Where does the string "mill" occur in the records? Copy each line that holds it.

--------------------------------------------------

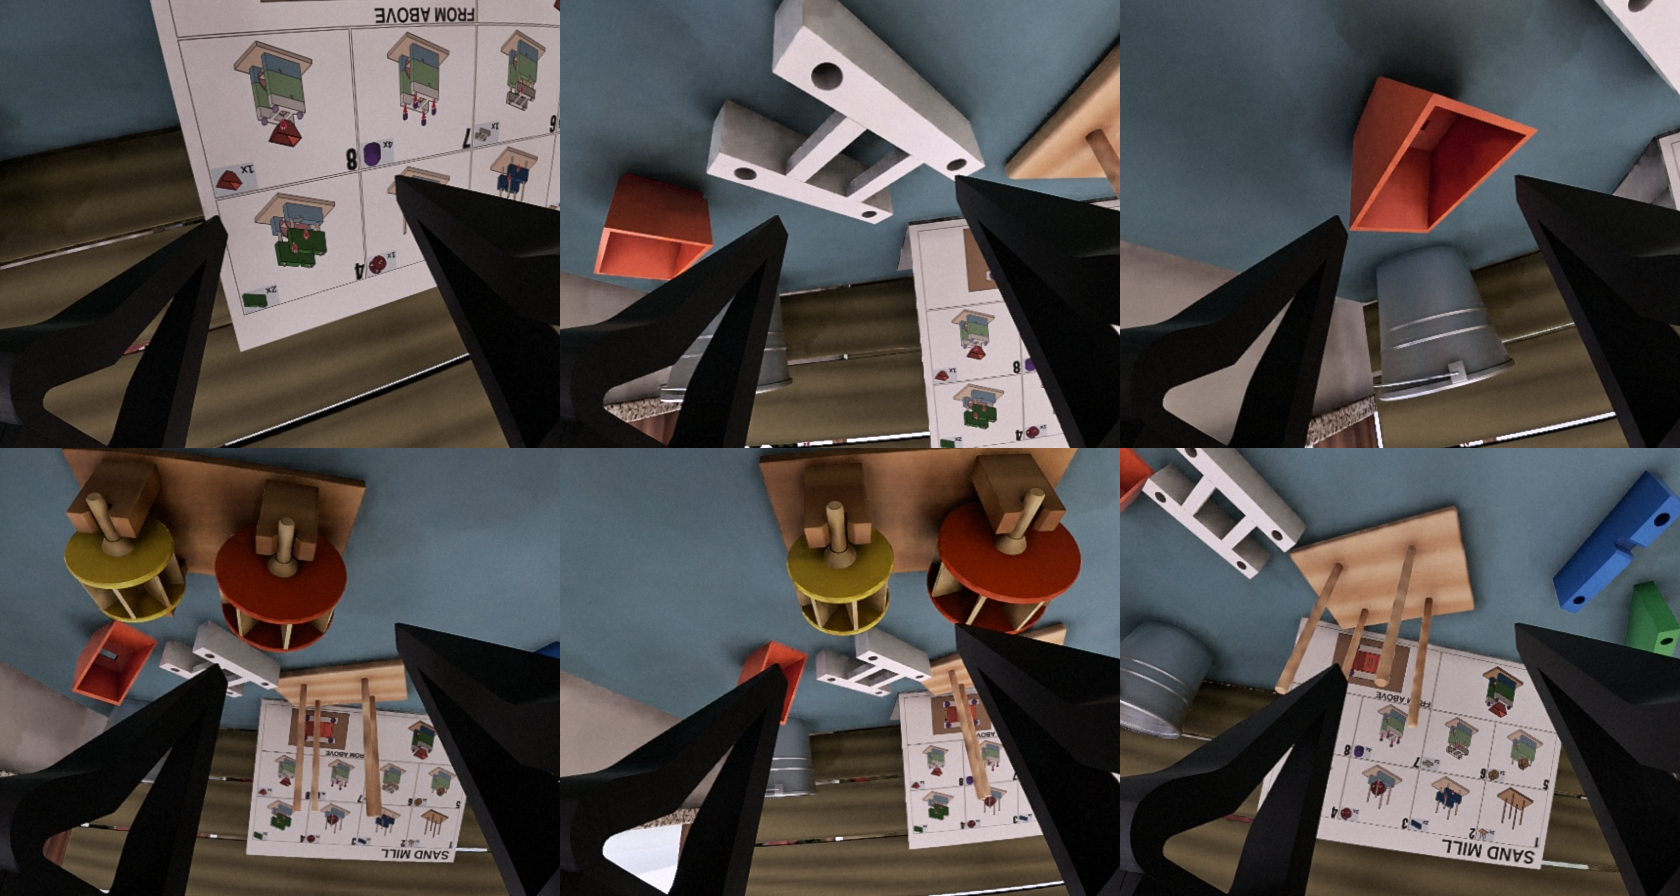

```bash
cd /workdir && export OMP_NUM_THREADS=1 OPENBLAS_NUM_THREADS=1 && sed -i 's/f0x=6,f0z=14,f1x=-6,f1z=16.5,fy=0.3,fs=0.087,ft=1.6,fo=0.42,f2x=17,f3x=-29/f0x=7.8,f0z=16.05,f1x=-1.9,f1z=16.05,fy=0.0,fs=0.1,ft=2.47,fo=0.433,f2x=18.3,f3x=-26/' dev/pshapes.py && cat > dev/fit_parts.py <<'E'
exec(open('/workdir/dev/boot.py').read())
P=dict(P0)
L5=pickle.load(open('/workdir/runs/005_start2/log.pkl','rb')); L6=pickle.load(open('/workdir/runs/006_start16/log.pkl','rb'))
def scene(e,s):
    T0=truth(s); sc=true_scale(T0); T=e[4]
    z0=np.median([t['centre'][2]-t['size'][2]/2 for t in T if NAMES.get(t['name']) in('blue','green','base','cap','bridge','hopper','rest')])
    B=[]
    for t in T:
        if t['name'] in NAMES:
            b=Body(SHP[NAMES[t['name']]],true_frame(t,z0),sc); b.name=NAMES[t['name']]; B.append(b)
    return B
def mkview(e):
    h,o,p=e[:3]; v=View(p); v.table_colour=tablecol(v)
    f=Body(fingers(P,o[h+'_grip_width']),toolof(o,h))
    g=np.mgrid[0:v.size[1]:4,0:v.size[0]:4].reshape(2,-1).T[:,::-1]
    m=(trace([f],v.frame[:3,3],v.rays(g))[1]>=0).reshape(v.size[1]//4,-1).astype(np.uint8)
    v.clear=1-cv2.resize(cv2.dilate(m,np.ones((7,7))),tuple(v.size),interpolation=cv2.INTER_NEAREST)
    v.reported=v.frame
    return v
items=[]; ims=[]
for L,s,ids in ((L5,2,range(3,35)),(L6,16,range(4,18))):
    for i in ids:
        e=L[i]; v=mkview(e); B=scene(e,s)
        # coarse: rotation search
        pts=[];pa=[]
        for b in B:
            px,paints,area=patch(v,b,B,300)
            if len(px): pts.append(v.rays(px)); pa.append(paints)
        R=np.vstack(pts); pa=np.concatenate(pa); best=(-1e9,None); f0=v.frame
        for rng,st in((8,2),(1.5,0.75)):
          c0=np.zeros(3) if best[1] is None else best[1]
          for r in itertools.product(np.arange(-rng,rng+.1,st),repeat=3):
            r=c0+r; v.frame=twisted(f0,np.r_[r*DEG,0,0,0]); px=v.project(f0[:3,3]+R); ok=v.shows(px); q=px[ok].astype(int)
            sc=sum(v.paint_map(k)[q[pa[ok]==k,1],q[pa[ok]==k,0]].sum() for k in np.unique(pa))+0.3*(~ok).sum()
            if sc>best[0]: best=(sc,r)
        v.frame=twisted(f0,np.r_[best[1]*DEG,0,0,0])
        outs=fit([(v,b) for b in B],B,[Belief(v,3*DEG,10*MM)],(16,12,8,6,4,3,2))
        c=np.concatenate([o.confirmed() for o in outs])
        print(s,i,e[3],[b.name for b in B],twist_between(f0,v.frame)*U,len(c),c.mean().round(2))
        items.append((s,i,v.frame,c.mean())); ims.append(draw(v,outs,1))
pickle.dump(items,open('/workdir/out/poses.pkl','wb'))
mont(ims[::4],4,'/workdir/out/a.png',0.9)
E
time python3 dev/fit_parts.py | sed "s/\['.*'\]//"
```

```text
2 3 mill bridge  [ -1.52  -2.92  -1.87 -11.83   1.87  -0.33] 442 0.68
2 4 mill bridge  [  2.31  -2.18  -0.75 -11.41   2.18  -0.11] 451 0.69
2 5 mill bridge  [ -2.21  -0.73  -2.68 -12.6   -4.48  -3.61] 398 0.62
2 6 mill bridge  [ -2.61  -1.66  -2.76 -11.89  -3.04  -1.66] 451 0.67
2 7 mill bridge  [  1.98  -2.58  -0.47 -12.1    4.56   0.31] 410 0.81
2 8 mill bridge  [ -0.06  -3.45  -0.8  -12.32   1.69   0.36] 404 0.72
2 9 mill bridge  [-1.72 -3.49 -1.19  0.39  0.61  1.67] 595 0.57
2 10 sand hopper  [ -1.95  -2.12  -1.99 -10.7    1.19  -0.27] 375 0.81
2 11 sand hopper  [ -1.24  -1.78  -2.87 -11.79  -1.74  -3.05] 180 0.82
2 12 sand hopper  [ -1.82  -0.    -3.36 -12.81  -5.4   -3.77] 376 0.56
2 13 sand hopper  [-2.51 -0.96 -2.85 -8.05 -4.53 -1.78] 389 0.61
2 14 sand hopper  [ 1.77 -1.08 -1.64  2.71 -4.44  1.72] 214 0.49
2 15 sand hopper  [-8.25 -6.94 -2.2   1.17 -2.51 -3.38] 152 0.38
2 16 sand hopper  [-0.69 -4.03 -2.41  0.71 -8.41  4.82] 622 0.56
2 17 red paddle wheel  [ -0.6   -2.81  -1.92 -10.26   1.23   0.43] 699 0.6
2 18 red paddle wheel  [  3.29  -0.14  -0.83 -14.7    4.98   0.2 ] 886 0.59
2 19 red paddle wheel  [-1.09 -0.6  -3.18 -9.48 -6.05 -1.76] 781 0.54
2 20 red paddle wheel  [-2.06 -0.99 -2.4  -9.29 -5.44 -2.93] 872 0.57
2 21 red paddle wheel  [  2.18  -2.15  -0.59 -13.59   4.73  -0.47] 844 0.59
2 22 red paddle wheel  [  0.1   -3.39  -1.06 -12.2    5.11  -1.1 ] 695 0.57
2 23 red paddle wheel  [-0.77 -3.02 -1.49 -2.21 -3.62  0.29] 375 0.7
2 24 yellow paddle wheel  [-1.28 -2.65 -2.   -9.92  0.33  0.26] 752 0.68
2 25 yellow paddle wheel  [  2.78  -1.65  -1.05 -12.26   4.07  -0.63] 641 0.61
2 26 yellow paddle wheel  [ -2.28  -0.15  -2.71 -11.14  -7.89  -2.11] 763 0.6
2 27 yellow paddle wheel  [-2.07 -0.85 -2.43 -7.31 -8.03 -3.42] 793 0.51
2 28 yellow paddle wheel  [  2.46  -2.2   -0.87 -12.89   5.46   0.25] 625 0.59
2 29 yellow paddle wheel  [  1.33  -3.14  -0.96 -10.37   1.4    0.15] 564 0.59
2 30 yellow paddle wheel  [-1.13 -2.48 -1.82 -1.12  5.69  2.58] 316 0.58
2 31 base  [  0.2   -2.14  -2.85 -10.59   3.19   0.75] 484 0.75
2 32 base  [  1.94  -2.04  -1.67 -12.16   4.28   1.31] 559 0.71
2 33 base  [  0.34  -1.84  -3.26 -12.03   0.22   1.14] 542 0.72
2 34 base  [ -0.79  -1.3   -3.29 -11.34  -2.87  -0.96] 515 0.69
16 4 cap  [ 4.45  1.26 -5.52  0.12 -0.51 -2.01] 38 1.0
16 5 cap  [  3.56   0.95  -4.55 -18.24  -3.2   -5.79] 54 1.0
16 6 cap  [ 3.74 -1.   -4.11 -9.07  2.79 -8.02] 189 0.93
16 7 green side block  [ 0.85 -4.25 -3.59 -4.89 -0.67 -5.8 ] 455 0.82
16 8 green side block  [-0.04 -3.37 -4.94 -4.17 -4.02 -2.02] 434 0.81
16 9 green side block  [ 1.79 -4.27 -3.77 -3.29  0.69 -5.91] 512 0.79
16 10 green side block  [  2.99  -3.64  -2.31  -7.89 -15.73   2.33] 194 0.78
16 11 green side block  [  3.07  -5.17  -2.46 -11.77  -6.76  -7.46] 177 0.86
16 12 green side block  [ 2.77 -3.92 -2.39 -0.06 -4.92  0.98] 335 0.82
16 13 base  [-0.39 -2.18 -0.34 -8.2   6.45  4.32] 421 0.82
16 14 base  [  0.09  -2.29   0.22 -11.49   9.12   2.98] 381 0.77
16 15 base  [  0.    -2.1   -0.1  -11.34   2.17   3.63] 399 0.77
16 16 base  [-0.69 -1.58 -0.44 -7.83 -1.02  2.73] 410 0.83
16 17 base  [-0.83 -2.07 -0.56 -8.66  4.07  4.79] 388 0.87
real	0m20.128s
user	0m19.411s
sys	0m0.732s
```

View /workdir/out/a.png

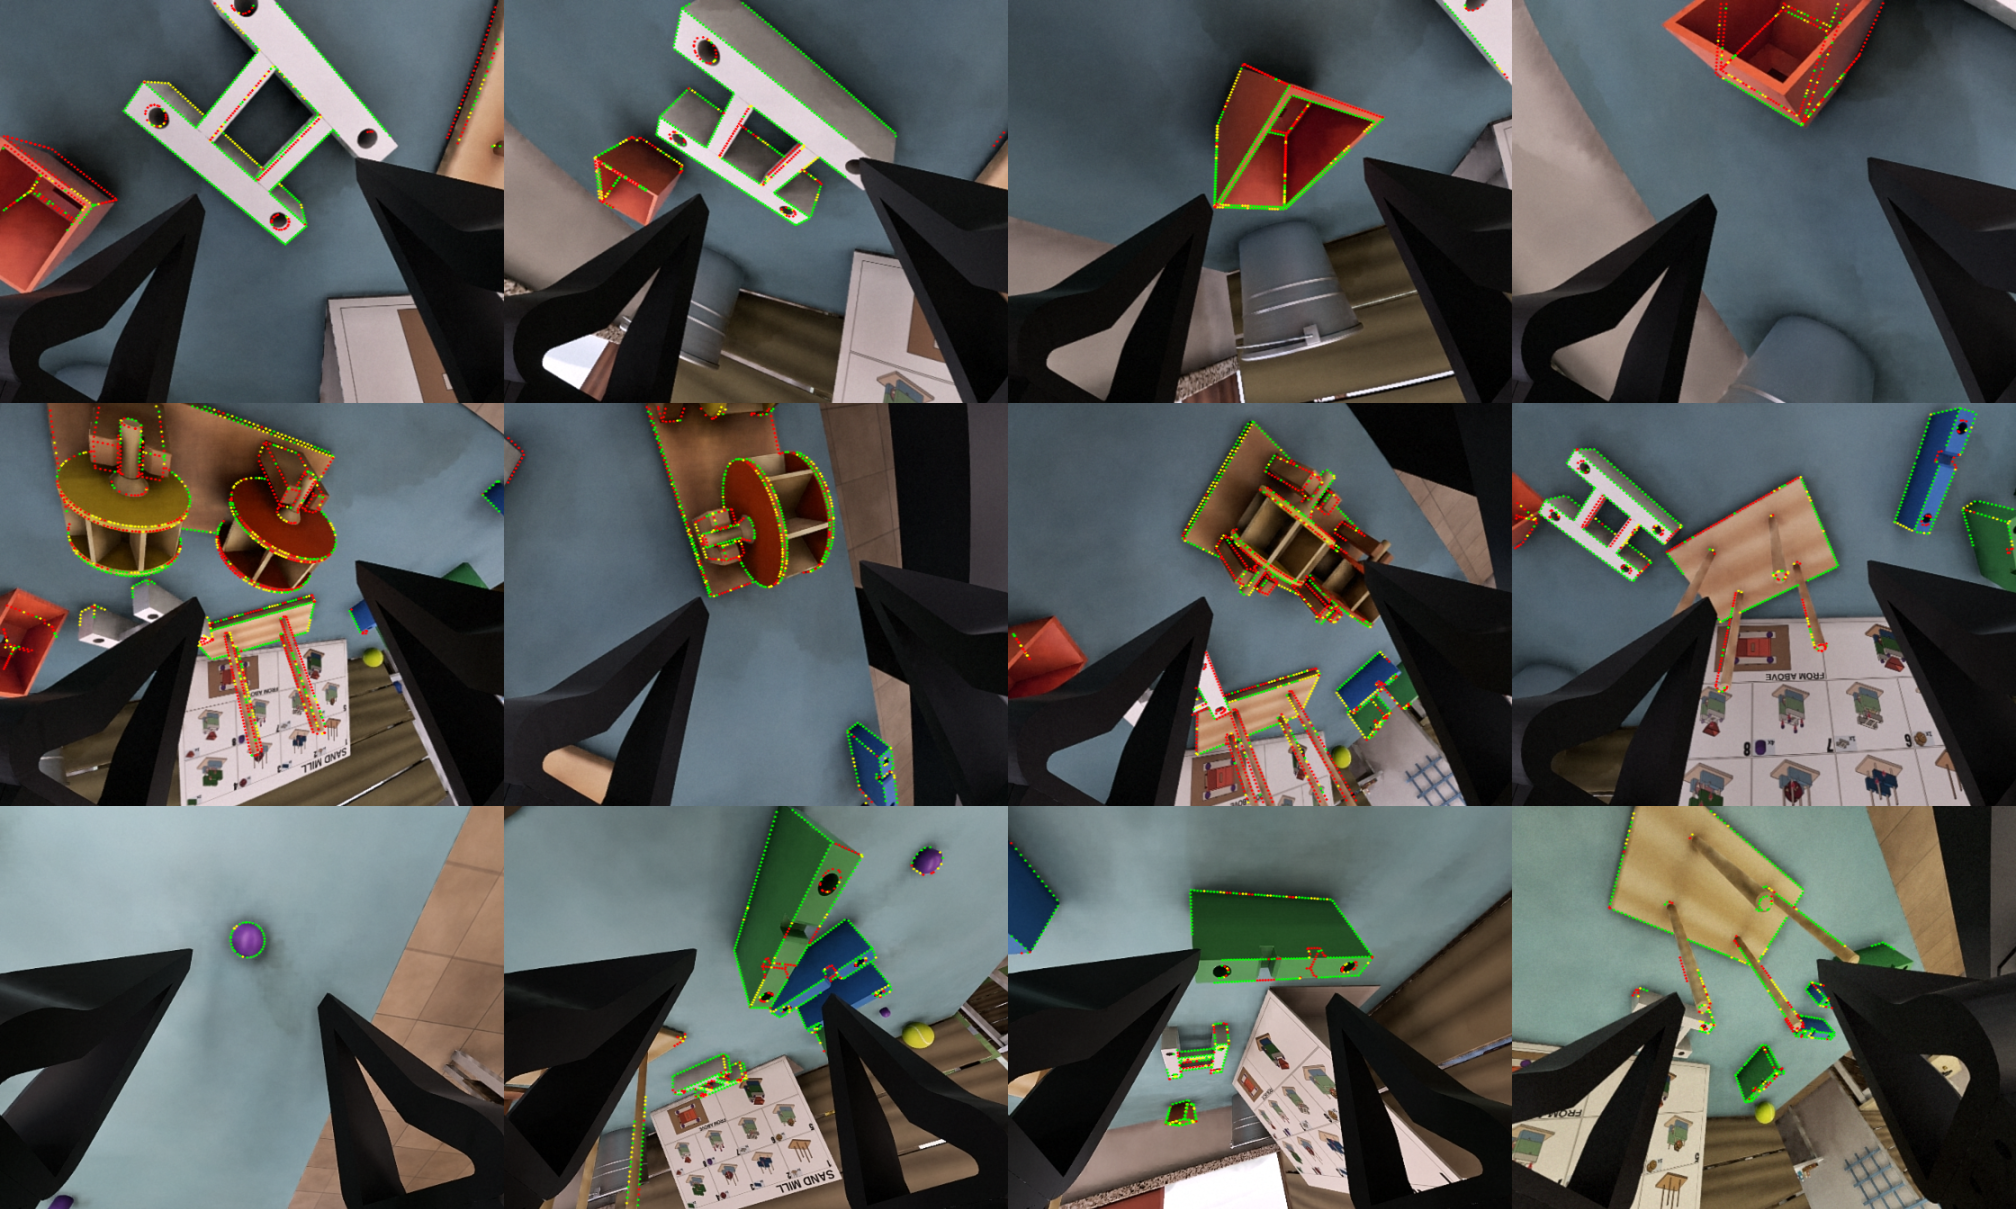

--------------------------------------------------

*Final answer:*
2 3 mill bridge  [ -1.52  -2.92  -1.87 -11.83   1.87  -0.33] 442 0.68
2 4 mill bridge  [  2.31  -2.18  -0.75 -11.41   2.18  -0.11] 451 0.69
2 5 mill bridge  [ -2.21  -0.73  -2.68 -12.6   -4.48  -3.61] 398 0.62
2 6 mill bridge  [ -2.61  -1.66  -2.76 -11.89  -3.04  -1.66] 451 0.67
2 7 mill bridge  [  1.98  -2.58  -0.47 -12.1    4.56   0.31] 410 0.81
2 8 mill bridge  [ -0.06  -3.45  -0.8  -12.32   1.69   0.36] 404 0.72
2 9 mill bridge  [-1.72 -3.49 -1.19  0.39  0.61  1.67] 595 0.57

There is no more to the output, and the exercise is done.